Posted by Radio Grindulu FM Pacitan 104,6 MHz on Kamis, Januari 11, 2024

GrinduluFM Pacitan - Penyidik Satreskrim Polres Pacitan melakukan ekshumasi atau pembongkaran makam jenazah warga Dusun Mekarsari Desa Sudimoro Kecamatan Sudimoro Kabupaten Pacitan inisial MRS (14) laki-laki yang masih berstatus pelajar kelas 2 MTs setempat.

Tujuan ekshumasi atau pembongkaran jenasah tersebut kata AKP Untoro Kasatreskrim Polres Pacitan untuk lebih memastikan penyebab utama korban berinisial MRS (14 ) tersebut meninggal dunia karena diracun.

“Tanggal lima Januari 2024 itu kami menerima laporan kejadian satu keluarga mengalami keracunan setelah meminum kopi.
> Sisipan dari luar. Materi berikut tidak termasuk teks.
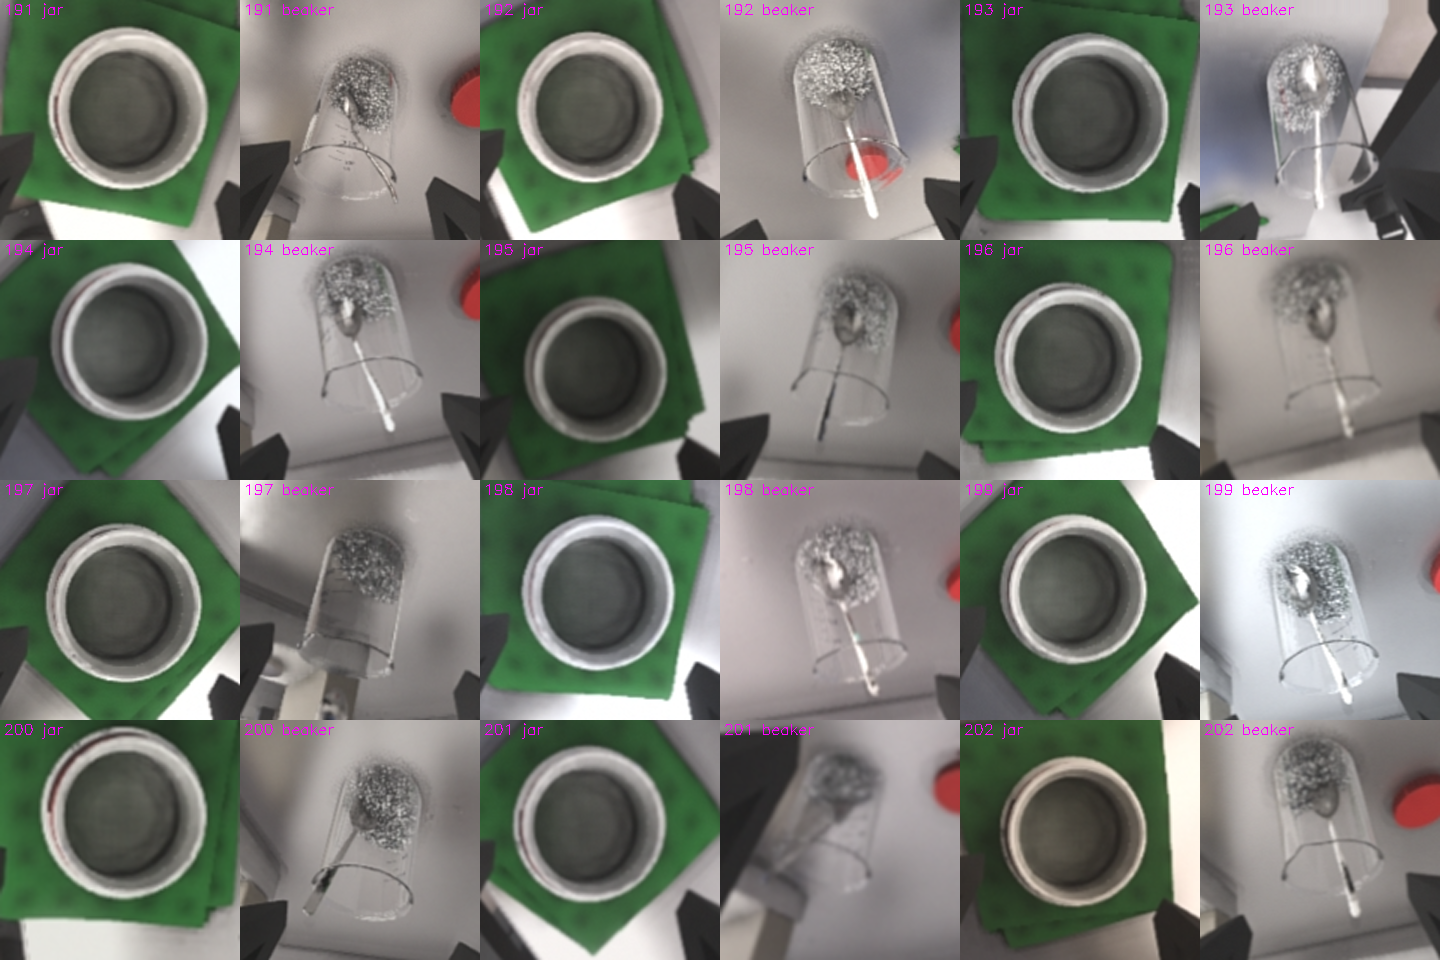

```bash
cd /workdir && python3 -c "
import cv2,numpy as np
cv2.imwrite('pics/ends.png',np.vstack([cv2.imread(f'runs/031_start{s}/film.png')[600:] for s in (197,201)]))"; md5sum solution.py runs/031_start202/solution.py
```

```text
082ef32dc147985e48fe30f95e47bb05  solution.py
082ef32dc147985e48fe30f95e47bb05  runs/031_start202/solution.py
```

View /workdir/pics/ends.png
Kami melaksanakan penyelidikan salah satunya sekarang ini kita lakukan pembongkaran jenazah untuk mencari kepastian apakah benar kopi yang diminum mengandung racun. Sehingga bisa terang perkara ini.”kata Kasatreskrim usai ekshumasi Kamis 11 Januari 2024.
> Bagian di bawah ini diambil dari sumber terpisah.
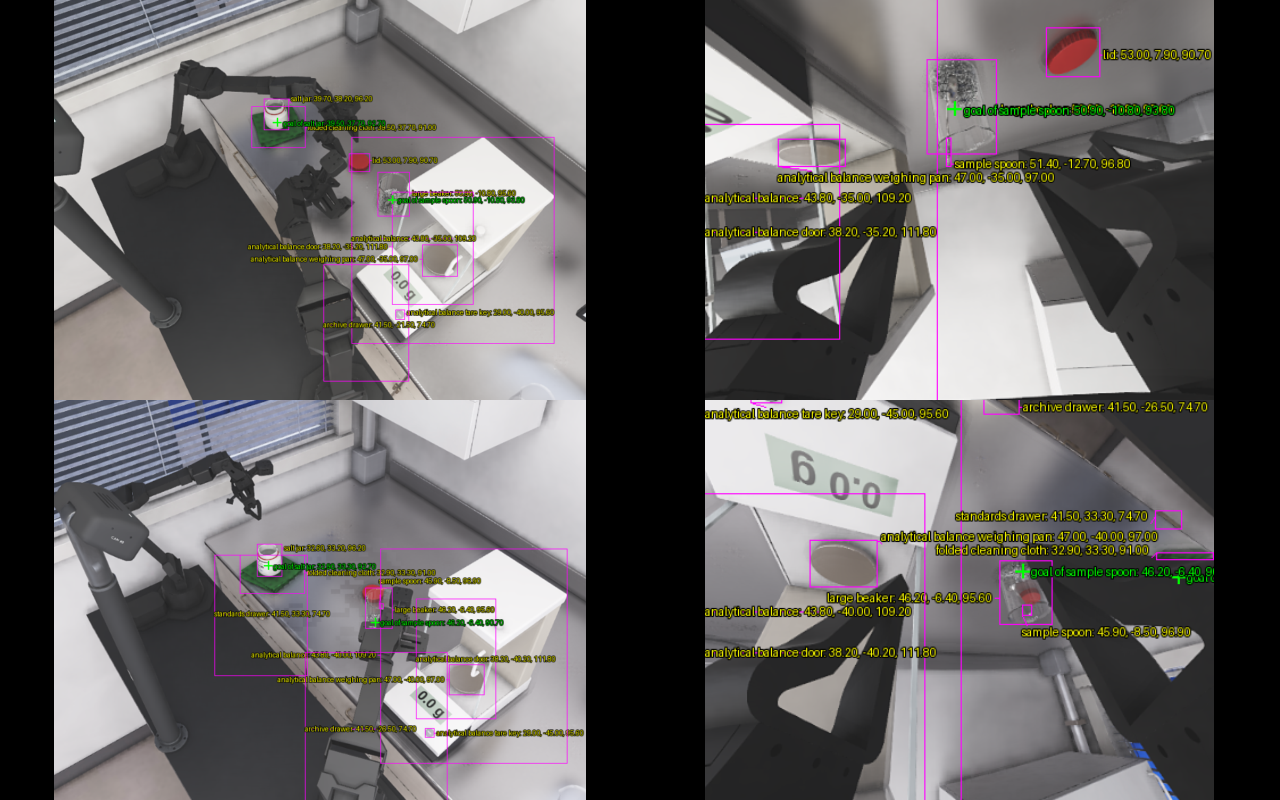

Kasatreskrim mengatakan sampai saat ini belum ada motif terkait kasus tersebut namun pihak satreskrim terus melakukan penyelidikan dengan harapan dalam waktu dekat bisa menemukan titik terang dari perkara ini sehingga bisa menentukan tersangkanya.

“Jadi kemarin orang tua korban ini mengalami pencurian buku rekening kemudian juga sudah dicairkan di salah satu bank. Nah berawal dari situ kita lakukan penyelidikan untuk saat ini kita juga sudah menentukan tersangka dari pencuri rekening itu sehingga nanti kami harapannya bisa mengungkap perkara keracunan korban.”ungkapnya.

Pelaku pencurian rekening orang tua korban saat ini sudah ditahan pihak Kepolisian yang merupakan tetangga korban.

Ada dugaan racun yang dicampur ke kopi korban berupa putas.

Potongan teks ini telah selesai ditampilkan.